The Apple ][ soldiered on compeating against the IBM PC for quite a while due to the very large amount of software and importantly IO cards especially for the likes of industrial and instrumentation control and you would still see them in “Test Labs” into the mid and late 1990’s (some of us still have them and still support both hardware and software on them). Most have forgoton what MicroSoft realy got going with, which was CP/M cards for Apple ][ computers. I had the misfortune of meating Bill Gates back then, I’d developed a little gizmo that made the 6502 in the Apple run at 2MHz not 1MHz except for when it addressed the video memory addresses and IO card addresses in essence Microsoft wanted me to accomodate their CP/M card at a higher speed. Whilst it was possible with just a tiny change having already experimented with it I knew it could be problamatic with some of Apple’s hardware extensions, so I was not keen and declined. Microsoft went elsewhere but I do not remember ever seeing a product come to market.

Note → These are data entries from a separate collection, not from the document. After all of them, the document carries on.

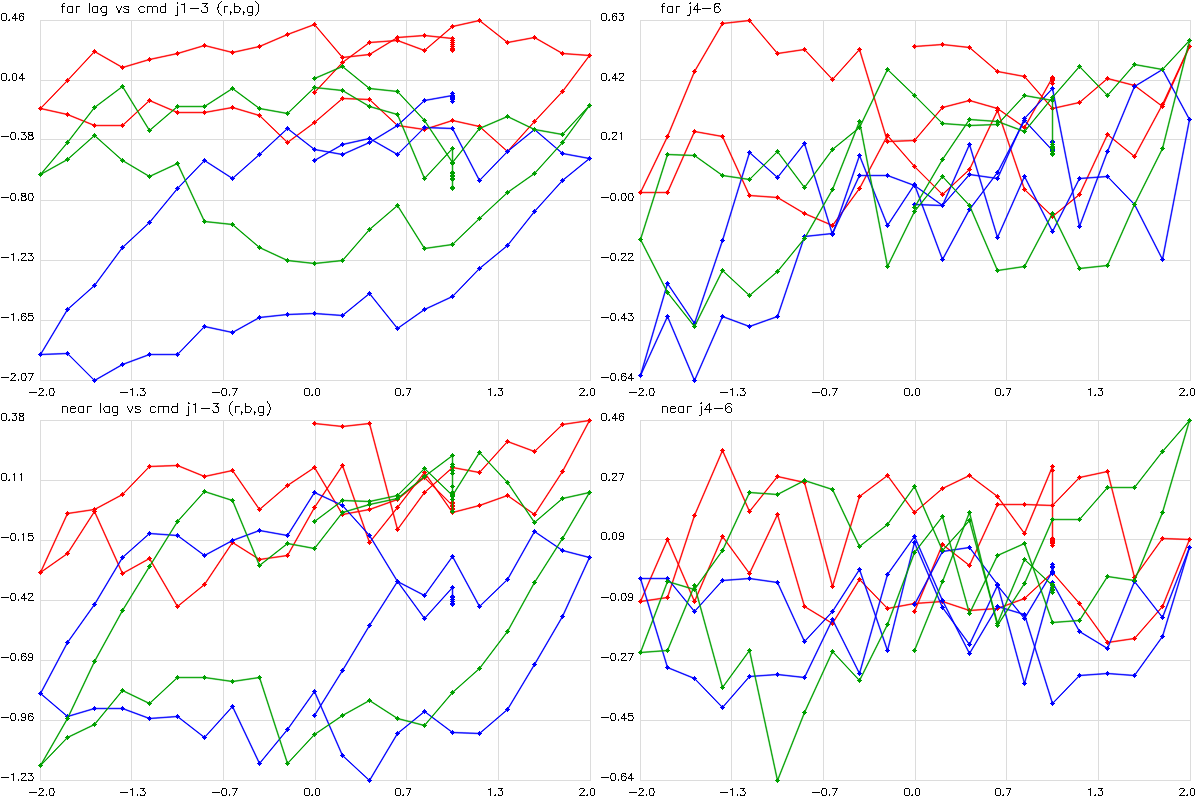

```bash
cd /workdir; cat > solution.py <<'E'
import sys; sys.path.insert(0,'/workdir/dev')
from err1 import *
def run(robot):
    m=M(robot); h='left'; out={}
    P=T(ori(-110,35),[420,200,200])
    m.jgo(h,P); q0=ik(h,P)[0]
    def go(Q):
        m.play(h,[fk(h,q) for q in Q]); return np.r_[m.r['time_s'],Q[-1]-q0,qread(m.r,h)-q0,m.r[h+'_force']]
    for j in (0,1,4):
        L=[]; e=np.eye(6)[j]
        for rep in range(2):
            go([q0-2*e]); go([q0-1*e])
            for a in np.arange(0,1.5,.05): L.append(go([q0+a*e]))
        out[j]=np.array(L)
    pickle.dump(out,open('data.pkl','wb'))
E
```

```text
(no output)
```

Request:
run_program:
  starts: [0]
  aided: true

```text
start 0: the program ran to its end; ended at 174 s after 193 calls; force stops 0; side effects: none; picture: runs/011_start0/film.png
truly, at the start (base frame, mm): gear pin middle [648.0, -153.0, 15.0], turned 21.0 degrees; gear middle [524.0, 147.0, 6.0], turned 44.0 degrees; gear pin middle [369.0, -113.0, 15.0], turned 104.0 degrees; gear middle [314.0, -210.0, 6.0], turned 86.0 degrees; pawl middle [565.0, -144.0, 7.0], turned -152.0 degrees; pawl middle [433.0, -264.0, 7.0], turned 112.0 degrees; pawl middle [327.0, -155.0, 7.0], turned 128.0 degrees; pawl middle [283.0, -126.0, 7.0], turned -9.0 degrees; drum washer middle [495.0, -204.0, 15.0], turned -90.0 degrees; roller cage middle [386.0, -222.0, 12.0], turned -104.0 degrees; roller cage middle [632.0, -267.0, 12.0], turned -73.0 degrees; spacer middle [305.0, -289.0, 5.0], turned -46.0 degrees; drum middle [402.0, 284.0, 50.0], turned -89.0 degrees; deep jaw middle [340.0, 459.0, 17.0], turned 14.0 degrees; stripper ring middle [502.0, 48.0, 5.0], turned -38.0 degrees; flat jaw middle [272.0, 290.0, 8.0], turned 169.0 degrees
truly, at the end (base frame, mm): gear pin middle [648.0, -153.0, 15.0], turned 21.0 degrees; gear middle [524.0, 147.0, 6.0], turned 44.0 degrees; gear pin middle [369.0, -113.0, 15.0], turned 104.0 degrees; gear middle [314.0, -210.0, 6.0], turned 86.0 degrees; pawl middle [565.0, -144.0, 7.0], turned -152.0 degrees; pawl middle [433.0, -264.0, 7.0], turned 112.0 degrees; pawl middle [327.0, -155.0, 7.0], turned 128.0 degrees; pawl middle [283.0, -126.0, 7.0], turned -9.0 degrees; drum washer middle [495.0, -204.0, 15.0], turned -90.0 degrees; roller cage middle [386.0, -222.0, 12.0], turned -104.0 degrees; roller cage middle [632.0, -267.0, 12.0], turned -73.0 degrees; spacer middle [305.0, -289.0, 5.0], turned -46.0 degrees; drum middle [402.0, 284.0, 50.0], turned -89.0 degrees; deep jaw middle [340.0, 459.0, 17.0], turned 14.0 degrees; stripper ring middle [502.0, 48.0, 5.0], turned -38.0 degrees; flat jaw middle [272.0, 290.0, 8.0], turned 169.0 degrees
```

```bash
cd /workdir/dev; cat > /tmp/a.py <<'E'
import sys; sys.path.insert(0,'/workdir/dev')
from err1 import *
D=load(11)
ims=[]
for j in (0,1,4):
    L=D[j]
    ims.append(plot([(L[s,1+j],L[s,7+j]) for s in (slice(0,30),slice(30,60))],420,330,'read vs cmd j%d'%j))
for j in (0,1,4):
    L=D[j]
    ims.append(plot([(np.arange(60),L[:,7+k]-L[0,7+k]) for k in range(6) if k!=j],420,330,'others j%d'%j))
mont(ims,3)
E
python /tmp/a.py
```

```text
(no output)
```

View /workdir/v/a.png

The thing was back in the late 70’s and early 80’s it was possible to “know the entire market” in terms of hardware and IO and I kind of did, which got awkward because a number of journalists got my phone number and they asked me for advice… Two who were not a bother were Guy Kewney (RIP) and Neil Gaiman who was doing his “I’ll write for anyone on any subject stint” as a journyman journalist. I would bumb into the them from time to time at computer shows (I was at them every other week in those days) usually at a bar and we’d chat a bit over a pint. I was seen by some as a bridge from “adults to the kids” being in my 20’s not mid teens and employed… Also quite a few on both sides knew “I was the one who got away” with a rather embarrassing issue for BT. My sixth sense warned me they were trouble and even though I told Robert Schifreen and Steve Gold (RIP) to steer well clear of BT they did not and ended up getting convicted of Fraud as there was no computer misuse legislation back then… I’ve since found out that Apparrntly Maggie Thatcher wanted my blood if not other body parts. Basically the Government was preparing BT for being sold off and my little bit of “reporting” apparently stuffed a massive great spoke in the wheel… So Maggie wanted somebodies hide to nail on the wall, she did not get mine but she did for a short while get Robert and Steve’s hides till the House of Lords told the Government to go form some proper legislation. The sad thing is both Robert and Steve were trying to do the responsible thing and report a grave security fault that BT stupidly were responsible for…

CarpetCat May 8, 2021 4:09 PM

Clive autobiography when? I think such a tome would give Schneier a run for best seller.

Cassandra May 8, 2021 4:33 PM

@Clive Robinson

I’ll echo CarpetCat and plead for you to write an unexpurgated autobiography. Knowing what I do of you, I expect it will need to be published posthumously, and possibly outside the UK: but please make sure it happens. True stories, as opposed to the official ones, are important.